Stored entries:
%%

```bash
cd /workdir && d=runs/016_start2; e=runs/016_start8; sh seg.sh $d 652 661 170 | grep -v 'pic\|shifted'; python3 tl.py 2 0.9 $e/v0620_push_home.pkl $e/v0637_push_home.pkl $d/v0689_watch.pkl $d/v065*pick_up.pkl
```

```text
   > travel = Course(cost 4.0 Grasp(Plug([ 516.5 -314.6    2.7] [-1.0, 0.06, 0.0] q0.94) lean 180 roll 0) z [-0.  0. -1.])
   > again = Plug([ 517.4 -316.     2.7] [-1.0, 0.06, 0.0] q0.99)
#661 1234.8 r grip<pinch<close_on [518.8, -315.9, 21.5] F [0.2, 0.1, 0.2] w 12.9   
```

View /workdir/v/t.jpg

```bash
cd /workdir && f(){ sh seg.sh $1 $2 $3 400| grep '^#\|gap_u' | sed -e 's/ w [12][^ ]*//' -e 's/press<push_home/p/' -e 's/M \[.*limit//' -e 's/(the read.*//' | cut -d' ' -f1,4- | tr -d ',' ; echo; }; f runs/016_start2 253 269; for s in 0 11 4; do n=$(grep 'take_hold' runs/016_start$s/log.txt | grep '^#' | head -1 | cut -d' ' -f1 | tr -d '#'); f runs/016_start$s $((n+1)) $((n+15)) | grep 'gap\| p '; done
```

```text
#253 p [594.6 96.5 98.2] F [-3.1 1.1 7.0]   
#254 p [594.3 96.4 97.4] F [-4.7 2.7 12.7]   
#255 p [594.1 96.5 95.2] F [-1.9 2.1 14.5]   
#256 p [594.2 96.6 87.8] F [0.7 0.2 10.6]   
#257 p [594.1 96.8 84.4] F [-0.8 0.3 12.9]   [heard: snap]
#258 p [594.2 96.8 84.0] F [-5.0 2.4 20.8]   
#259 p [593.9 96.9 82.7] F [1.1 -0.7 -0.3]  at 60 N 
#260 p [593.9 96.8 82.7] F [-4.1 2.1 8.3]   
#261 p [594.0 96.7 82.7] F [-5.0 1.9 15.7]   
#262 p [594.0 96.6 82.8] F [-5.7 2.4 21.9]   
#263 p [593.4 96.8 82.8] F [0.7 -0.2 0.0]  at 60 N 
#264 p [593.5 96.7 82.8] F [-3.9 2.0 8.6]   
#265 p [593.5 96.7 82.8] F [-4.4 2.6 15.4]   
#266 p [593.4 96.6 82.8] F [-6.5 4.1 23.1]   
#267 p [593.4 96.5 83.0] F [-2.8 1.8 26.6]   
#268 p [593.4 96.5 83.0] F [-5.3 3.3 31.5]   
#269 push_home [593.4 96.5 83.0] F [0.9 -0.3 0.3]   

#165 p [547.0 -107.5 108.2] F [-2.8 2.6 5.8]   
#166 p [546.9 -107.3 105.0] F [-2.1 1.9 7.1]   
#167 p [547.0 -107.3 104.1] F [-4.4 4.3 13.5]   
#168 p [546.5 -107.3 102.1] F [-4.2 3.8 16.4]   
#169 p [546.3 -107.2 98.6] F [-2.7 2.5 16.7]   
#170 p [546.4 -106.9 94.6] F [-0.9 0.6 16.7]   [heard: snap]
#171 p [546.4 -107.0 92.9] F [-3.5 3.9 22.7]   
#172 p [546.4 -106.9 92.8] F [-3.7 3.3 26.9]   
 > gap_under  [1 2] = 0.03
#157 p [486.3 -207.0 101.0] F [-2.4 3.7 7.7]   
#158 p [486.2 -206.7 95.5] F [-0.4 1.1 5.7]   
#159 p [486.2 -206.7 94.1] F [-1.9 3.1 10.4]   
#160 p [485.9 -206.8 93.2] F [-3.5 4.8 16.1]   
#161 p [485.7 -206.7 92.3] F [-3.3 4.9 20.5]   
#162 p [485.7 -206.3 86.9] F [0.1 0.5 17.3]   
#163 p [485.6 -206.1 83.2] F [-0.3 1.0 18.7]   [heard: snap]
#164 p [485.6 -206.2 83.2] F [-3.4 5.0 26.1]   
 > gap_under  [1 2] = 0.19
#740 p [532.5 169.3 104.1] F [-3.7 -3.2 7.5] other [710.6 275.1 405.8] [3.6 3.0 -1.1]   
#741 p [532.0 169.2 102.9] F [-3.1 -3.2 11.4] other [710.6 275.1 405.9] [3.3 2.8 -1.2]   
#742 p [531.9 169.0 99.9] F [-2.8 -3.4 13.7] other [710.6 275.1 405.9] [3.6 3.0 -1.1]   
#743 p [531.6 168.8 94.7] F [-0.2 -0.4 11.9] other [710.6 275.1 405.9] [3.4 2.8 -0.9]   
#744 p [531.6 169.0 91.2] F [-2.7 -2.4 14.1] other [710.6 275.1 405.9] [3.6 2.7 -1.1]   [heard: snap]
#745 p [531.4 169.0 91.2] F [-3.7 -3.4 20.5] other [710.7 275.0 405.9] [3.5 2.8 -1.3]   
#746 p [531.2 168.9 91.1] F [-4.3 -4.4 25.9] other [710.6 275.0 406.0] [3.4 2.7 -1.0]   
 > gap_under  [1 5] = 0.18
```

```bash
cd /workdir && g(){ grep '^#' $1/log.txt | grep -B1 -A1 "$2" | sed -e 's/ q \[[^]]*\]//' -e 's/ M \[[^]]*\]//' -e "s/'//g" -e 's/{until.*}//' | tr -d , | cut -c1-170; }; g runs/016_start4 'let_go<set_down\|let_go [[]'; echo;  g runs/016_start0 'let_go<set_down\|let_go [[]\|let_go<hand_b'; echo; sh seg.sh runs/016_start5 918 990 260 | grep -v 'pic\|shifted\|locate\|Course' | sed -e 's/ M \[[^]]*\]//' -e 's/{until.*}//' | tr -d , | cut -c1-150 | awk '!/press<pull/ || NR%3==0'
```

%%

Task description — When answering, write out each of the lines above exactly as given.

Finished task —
```bash
cd /workdir && d=runs/016_start2; e=runs/016_start8; sh seg.sh $d 652 661 170 | grep -v 'pic\|shifted'; python3 tl.py 2 0.9 $e/v0620_push_home.pkl $e/v0637_push_home.pkl $d/v0689_watch.pkl $d/v065*pick_up.pkl
```

```text
   > travel = Course(cost 4.0 Grasp(Plug([ 516.5 -314.6    2.7] [-1.0, 0.06, 0.0] q0.94) lean 180 roll 0) z [-0.  0. -1.])
   > again = Plug([ 517.4 -316.     2.7] [-1.0, 0.06, 0.0] q0.99)
#661 1234.8 r grip<pinch<close_on [518.8, -315.9, 21.5] F [0.2, 0.1, 0.2] w 12.9   
```

View /workdir/v/t.jpg

```bash
cd /workdir && f(){ sh seg.sh $1 $2 $3 400| grep '^#\|gap_u' | sed -e 's/ w [12][^ ]*//' -e 's/press<push_home/p/' -e 's/M \[.*limit//' -e 's/(the read.*//' | cut -d' ' -f1,4- | tr -d ',' ; echo; }; f runs/016_start2 253 269; for s in 0 11 4; do n=$(grep 'take_hold' runs/016_start$s/log.txt | grep '^#' | head -1 | cut -d' ' -f1 | tr -d '#'); f runs/016_start$s $((n+1)) $((n+15)) | grep 'gap\| p '; done
```

```text
#253 p [594.6 96.5 98.2] F [-3.1 1.1 7.0]   
#254 p [594.3 96.4 97.4] F [-4.7 2.7 12.7]   
#255 p [594.1 96.5 95.2] F [-1.9 2.1 14.5]   
#256 p [594.2 96.6 87.8] F [0.7 0.2 10.6]   
#257 p [594.1 96.8 84.4] F [-0.8 0.3 12.9]   [heard: snap]
#258 p [594.2 96.8 84.0] F [-5.0 2.4 20.8]   
#259 p [593.9 96.9 82.7] F [1.1 -0.7 -0.3]  at 60 N 
#260 p [593.9 96.8 82.7] F [-4.1 2.1 8.3]   
#261 p [594.0 96.7 82.7] F [-5.0 1.9 15.7]   
#262 p [594.0 96.6 82.8] F [-5.7 2.4 21.9]   
#263 p [593.4 96.8 82.8] F [0.7 -0.2 0.0]  at 60 N 
#264 p [593.5 96.7 82.8] F [-3.9 2.0 8.6]   
#265 p [593.5 96.7 82.8] F [-4.4 2.6 15.4]   
#266 p [593.4 96.6 82.8] F [-6.5 4.1 23.1]   
#267 p [593.4 96.5 83.0] F [-2.8 1.8 26.6]   
#268 p [593.4 96.5 83.0] F [-5.3 3.3 31.5]   
#269 push_home [593.4 96.5 83.0] F [0.9 -0.3 0.3]   

#165 p [547.0 -107.5 108.2] F [-2.8 2.6 5.8]   
#166 p [546.9 -107.3 105.0] F [-2.1 1.9 7.1]   
#167 p [547.0 -107.3 104.1] F [-4.4 4.3 13.5]   
#168 p [546.5 -107.3 102.1] F [-4.2 3.8 16.4]   
#169 p [546.3 -107.2 98.6] F [-2.7 2.5 16.7]   
#170 p [546.4 -106.9 94.6] F [-0.9 0.6 16.7]   [heard: snap]
#171 p [546.4 -107.0 92.9] F [-3.5 3.9 22.7]   
#172 p [546.4 -106.9 92.8] F [-3.7 3.3 26.9]   
 > gap_under  [1 2] = 0.03
#157 p [486.3 -207.0 101.0] F [-2.4 3.7 7.7]   
#158 p [486.2 -206.7 95.5] F [-0.4 1.1 5.7]   
#159 p [486.2 -206.7 94.1] F [-1.9 3.1 10.4]   
#160 p [485.9 -206.8 93.2] F [-3.5 4.8 16.1]   
#161 p [485.7 -206.7 92.3] F [-3.3 4.9 20.5]   
#162 p [485.7 -206.3 86.9] F [0.1 0.5 17.3]   
#163 p [485.6 -206.1 83.2] F [-0.3 1.0 18.7]   [heard: snap]
#164 p [485.6 -206.2 83.2] F [-3.4 5.0 26.1]   
 > gap_under  [1 2] = 0.19
#740 p [532.5 169.3 104.1] F [-3.7 -3.2 7.5] other [710.6 275.1 405.8] [3.6 3.0 -1.1]   
#741 p [532.0 169.2 102.9] F [-3.1 -3.2 11.4] other [710.6 275.1 405.9] [3.3 2.8 -1.2]   
#742 p [531.9 169.0 99.9] F [-2.8 -3.4 13.7] other [710.6 275.1 405.9] [3.6 3.0 -1.1]   
#743 p [531.6 168.8 94.7] F [-0.2 -0.4 11.9] other [710.6 275.1 405.9] [3.4 2.8 -0.9]   
#744 p [531.6 169.0 91.2] F [-2.7 -2.4 14.1] other [710.6 275.1 405.9] [3.6 2.7 -1.1]   [heard: snap]
#745 p [531.4 169.0 91.2] F [-3.7 -3.4 20.5] other [710.7 275.0 405.9] [3.5 2.8 -1.3]   
#746 p [531.2 168.9 91.1] F [-4.3 -4.4 25.9] other [710.6 275.0 406.0] [3.4 2.7 -1.0]   
 > gap_under  [1 5] = 0.18
```

```bash
cd /workdir && g(){ grep '^#' $1/log.txt | grep -B1 -A1 "$2" | sed -e 's/ q \[[^]]*\]//' -e 's/ M \[[^]]*\]//' -e "s/'//g" -e 's/{until.*}//' | tr -d , | cut -c1-170; }; g runs/016_start4 'let_go<set_down\|let_go [[]'; echo;  g runs/016_start0 'let_go<set_down\|let_go [[]\|let_go<hand_b'; echo; sh seg.sh runs/016_start5 918 990 260 | grep -v 'pic\|shifted\|locate\|Course' | sed -e 's/ M \[[^]]*\]//' -e 's/{until.*}//' | tr -d , | cut -c1-150 | awk '!/press<pull/ || NR%3==0'
```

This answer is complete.